Centro de día: apoyo durante el día, vida en casa
Un Centro de Día es un recurso asistencial dirigido a personas mayores que necesitan apoyo, supervisión o acompañamiento durante el día, pero que quieren continuar viviendo en su propio hogar, ya sea solos o con su familia.
Se trata de una alternativa intermedia entre el cuidado en casa y la residencia que permite a los mayores socializar y contar con el apoyo profesional que necesitan durante el día, pero volver a su casa al terminar la jornada.
Durante su estancia en el centro, los mayores pueden participar en actividades de estimulación cognitiva y física orientadas a mantener la memoria, la movilidad y la autonomía, recibir atención profesional personalizada, tanto para controlar su medicación como para recibir cuidados adaptados a sus necesidades y disfrutar de un entorno seguro donde relacionarse con otras personas y formar parte de una comunidad activa.

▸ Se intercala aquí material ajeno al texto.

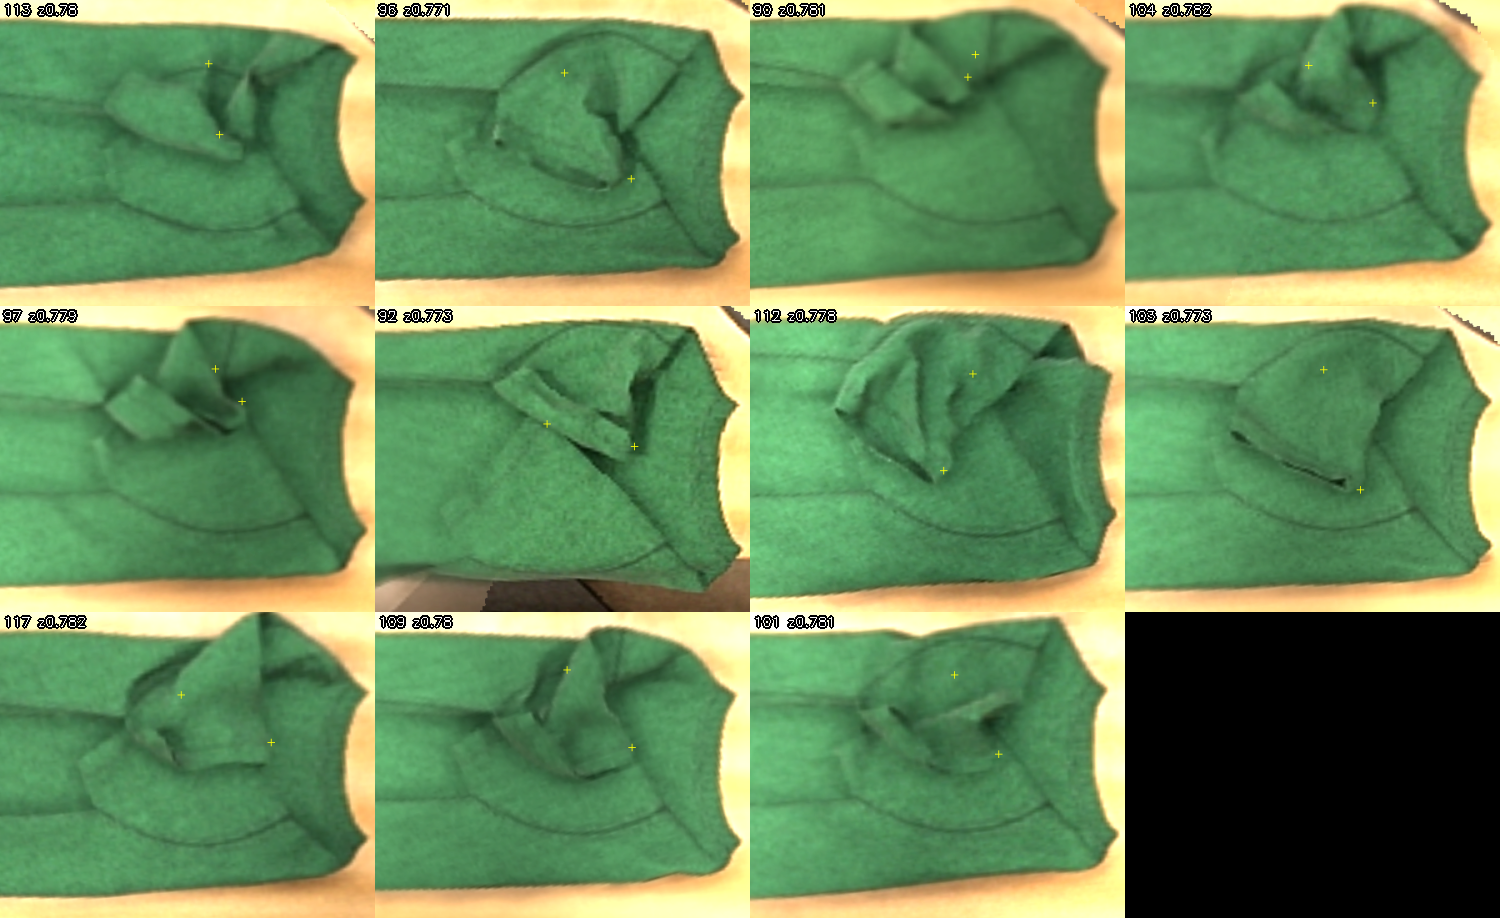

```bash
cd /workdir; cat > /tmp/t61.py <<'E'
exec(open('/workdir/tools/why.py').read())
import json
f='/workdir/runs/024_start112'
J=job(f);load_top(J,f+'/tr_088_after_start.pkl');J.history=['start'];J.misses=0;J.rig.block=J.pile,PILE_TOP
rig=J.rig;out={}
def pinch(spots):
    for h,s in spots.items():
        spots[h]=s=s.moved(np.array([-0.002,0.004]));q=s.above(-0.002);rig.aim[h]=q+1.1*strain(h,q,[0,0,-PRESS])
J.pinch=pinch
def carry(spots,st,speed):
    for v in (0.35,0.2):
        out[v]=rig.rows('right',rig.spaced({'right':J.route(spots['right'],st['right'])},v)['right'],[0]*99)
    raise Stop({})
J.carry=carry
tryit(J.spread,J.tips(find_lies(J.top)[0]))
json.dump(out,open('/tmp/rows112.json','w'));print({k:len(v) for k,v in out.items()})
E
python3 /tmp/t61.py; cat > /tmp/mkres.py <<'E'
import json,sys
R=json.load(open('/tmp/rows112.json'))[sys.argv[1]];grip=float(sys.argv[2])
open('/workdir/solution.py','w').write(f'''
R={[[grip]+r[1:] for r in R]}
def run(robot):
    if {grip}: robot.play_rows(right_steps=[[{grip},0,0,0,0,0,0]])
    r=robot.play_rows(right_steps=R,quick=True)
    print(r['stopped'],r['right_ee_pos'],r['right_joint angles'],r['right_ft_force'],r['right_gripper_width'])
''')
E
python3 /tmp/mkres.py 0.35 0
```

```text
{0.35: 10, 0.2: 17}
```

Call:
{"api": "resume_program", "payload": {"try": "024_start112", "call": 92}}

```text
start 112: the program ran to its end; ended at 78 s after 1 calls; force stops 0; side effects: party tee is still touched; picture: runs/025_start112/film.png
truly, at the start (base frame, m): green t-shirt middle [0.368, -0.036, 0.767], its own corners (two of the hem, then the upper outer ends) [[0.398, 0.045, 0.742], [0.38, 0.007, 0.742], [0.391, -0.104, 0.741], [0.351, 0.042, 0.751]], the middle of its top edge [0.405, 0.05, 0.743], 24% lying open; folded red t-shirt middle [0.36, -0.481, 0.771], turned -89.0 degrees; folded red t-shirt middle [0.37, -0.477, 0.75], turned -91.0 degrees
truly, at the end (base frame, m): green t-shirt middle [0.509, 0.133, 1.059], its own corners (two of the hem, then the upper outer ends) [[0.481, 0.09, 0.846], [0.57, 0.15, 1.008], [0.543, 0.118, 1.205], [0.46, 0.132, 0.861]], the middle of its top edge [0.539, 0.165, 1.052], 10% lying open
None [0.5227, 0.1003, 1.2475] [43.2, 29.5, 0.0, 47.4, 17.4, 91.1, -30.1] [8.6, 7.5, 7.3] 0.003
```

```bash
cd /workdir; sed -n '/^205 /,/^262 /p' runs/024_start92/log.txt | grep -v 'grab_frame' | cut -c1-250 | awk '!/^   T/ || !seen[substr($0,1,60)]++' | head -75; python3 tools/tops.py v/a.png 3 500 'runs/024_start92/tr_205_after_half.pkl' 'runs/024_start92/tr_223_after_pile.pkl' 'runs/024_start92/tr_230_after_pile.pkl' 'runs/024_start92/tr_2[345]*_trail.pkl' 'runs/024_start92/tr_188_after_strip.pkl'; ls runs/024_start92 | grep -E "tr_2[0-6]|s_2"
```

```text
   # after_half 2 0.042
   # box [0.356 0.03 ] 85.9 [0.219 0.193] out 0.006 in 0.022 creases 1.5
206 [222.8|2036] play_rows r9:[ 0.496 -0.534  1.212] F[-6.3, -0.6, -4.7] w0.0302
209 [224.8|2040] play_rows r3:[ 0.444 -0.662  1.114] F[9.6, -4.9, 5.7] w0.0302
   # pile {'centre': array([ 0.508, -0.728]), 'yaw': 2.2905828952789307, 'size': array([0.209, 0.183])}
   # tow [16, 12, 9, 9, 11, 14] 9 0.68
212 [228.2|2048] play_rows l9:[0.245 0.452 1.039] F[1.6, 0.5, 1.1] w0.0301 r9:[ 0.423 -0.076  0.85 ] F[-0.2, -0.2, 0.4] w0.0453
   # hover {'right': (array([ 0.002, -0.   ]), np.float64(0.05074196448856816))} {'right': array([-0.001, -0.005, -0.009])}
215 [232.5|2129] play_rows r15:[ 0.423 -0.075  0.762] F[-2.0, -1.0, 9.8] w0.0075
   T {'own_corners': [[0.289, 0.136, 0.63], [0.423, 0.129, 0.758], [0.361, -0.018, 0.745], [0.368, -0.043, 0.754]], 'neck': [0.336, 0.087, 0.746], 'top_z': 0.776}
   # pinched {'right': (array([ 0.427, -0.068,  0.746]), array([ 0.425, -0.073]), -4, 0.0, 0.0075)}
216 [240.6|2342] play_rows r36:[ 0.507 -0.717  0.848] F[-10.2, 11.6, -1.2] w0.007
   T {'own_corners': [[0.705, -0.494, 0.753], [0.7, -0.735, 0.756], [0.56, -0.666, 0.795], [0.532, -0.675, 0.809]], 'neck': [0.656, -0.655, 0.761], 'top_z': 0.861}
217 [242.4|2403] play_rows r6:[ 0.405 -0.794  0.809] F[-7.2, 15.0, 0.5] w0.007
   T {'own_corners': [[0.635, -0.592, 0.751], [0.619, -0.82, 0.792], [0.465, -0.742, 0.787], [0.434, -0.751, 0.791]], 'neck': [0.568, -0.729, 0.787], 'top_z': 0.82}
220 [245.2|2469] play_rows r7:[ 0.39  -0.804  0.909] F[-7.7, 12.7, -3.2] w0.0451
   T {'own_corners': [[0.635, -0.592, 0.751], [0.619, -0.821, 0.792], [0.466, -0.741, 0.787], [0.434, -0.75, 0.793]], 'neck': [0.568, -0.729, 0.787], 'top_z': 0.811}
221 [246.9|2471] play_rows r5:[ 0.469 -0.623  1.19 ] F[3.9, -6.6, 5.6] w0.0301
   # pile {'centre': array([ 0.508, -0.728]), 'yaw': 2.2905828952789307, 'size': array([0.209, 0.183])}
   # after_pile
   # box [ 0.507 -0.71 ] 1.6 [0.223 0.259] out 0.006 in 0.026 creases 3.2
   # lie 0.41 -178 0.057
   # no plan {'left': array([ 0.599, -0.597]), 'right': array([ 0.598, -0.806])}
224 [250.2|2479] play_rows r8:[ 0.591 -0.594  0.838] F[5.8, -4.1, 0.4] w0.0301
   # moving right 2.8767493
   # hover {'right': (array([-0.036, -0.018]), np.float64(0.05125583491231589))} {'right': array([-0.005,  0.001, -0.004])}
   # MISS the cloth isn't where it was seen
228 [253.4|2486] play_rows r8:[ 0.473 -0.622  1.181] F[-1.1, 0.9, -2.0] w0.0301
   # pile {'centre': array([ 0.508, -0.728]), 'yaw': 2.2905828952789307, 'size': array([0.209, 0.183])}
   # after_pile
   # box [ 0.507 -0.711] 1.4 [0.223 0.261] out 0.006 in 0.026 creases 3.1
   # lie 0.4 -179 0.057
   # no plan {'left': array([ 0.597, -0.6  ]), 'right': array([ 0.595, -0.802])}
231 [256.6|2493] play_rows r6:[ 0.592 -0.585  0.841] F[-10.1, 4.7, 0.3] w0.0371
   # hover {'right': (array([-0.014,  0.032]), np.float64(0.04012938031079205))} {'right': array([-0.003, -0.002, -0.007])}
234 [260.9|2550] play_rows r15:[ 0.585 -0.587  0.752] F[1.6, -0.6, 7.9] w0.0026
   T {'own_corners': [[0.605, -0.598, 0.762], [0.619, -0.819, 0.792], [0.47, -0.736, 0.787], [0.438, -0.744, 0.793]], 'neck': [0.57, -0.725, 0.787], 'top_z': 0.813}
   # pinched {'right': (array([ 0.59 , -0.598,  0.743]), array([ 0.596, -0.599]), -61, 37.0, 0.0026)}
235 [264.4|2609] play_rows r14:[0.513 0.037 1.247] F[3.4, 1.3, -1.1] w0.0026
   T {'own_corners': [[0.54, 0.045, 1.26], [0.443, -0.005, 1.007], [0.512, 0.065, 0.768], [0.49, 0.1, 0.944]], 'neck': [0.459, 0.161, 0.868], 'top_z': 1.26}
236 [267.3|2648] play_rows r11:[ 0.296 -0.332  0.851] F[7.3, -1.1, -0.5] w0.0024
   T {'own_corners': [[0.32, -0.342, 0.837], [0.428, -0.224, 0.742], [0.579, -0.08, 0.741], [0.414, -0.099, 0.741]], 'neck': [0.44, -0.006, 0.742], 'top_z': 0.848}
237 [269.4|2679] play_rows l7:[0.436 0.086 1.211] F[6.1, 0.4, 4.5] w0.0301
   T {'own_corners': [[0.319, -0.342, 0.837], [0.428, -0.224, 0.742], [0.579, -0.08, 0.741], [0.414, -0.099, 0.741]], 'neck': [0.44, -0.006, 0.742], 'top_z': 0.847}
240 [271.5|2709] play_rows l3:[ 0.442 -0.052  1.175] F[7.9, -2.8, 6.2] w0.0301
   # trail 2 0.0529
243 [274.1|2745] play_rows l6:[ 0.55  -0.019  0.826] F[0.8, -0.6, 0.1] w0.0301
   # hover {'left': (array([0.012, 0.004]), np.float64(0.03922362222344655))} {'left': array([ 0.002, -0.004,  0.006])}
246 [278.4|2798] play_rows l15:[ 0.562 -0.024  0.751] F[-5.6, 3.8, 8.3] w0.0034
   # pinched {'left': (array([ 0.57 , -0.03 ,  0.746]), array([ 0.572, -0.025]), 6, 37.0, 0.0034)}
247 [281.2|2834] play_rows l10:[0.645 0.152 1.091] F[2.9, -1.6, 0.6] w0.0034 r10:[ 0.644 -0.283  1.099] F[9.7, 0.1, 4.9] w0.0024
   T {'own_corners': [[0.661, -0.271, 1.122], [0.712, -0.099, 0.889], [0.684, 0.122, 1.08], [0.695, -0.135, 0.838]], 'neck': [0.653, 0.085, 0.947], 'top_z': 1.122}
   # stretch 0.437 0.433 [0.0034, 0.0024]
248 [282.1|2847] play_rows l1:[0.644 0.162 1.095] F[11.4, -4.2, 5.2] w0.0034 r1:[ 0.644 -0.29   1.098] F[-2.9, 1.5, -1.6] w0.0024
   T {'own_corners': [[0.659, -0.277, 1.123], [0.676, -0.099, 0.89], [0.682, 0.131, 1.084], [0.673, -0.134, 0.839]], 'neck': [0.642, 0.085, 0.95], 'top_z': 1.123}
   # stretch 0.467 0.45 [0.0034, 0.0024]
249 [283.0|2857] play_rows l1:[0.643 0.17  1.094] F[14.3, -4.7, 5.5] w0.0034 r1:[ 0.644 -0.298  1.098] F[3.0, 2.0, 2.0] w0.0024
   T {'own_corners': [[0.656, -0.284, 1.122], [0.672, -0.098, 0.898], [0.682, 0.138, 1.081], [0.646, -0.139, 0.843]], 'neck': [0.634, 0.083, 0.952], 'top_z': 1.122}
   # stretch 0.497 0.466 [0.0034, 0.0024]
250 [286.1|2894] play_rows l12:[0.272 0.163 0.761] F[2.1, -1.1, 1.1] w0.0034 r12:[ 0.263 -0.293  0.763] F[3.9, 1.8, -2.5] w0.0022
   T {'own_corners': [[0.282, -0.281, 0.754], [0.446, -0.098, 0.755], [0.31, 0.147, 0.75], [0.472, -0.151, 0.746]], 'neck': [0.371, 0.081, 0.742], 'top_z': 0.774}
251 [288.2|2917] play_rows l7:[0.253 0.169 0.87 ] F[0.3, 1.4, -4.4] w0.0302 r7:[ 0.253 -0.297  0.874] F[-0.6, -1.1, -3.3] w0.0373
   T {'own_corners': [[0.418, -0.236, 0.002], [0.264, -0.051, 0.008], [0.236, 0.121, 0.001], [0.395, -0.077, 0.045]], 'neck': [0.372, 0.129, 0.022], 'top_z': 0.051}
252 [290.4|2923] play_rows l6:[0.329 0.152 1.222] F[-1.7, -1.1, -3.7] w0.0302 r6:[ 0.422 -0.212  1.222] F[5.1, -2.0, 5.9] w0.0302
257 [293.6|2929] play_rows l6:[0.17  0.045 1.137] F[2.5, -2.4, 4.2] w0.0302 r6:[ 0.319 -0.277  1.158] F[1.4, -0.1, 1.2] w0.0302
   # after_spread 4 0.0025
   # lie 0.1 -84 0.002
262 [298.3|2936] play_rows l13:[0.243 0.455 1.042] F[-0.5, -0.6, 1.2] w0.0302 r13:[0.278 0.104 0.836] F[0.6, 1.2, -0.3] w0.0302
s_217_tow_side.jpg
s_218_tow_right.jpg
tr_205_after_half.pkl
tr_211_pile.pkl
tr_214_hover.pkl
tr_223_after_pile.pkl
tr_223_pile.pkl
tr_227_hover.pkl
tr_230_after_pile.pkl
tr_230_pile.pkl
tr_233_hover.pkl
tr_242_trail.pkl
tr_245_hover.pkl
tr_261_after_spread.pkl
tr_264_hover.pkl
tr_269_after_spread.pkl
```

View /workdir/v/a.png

Un centro de día es una opción adecuada para mayores que:
- Pueden seguir viviendo en casa con seguridad
- Necesitan compañía durante el día
- Requieren estimulación cognitiva o física
- Quieren mantener una vida activa y socializar
Residencia: atención integral y continuada
La residencia de mayores es un recurso asistencial dirigido a personas que necesitan una atención más completa y continuada, tanto en el ámbito físico como emocional y sanitario. En este caso, la persona vive en el centro de forma permanente, recibiendo cuidados adaptados a sus necesidades durante las 24 horas del día.
En las residencias los mayores cuentan con el apoyo constante de un equipo profesional que les ofrece la atención personal y sanitaria que necesitan. Además, participan en actividades que favorecen su bienestar, su estimulación y su relación con otras personas, formando parte de una comunidad activa.
Este recurso está pensado para garantizar la seguridad, la tranquilidad y la calidad de vida de aquellas personas que, por su situación, no pueden desenvolverse con total autonomía en su entorno habitual o necesitan supervisión continua.
Una residencia de mayores es una opción adecuada para personas que:
- Presentan una pérdida de autonomía significativa
- Necesitan supervisión y atención continuada
- Requieren apoyo en las actividades básicas de la vida diaria
- Tienen un grado de dependencia física o cognitiva más avanzado
- No pueden ser atendidas de forma adecuada en su entorno familiar
- No quieren vivir solas
Para elegir entre ambas opciones, plantéate estas preguntas: ¿Puede la persona mayor desenvolverse sola en casa con seguridad?, ¿Necesita ayuda puntual o supervisión constante?, ¿Cómo es su estado emocional y social?, ¿Puede la familia cubrir sus necesidades diarias?…
Ten en cuenta que las necesidades pueden evolucionar y que muchas personas comienzan acudiendo a un centro de día y, con el tiempo, pueden necesitar una atención más completa en una residencia. Lo importante es que encuentres en cada momento el lugar donde tus mayores se sientan seguros, acompañados y bien cuidados.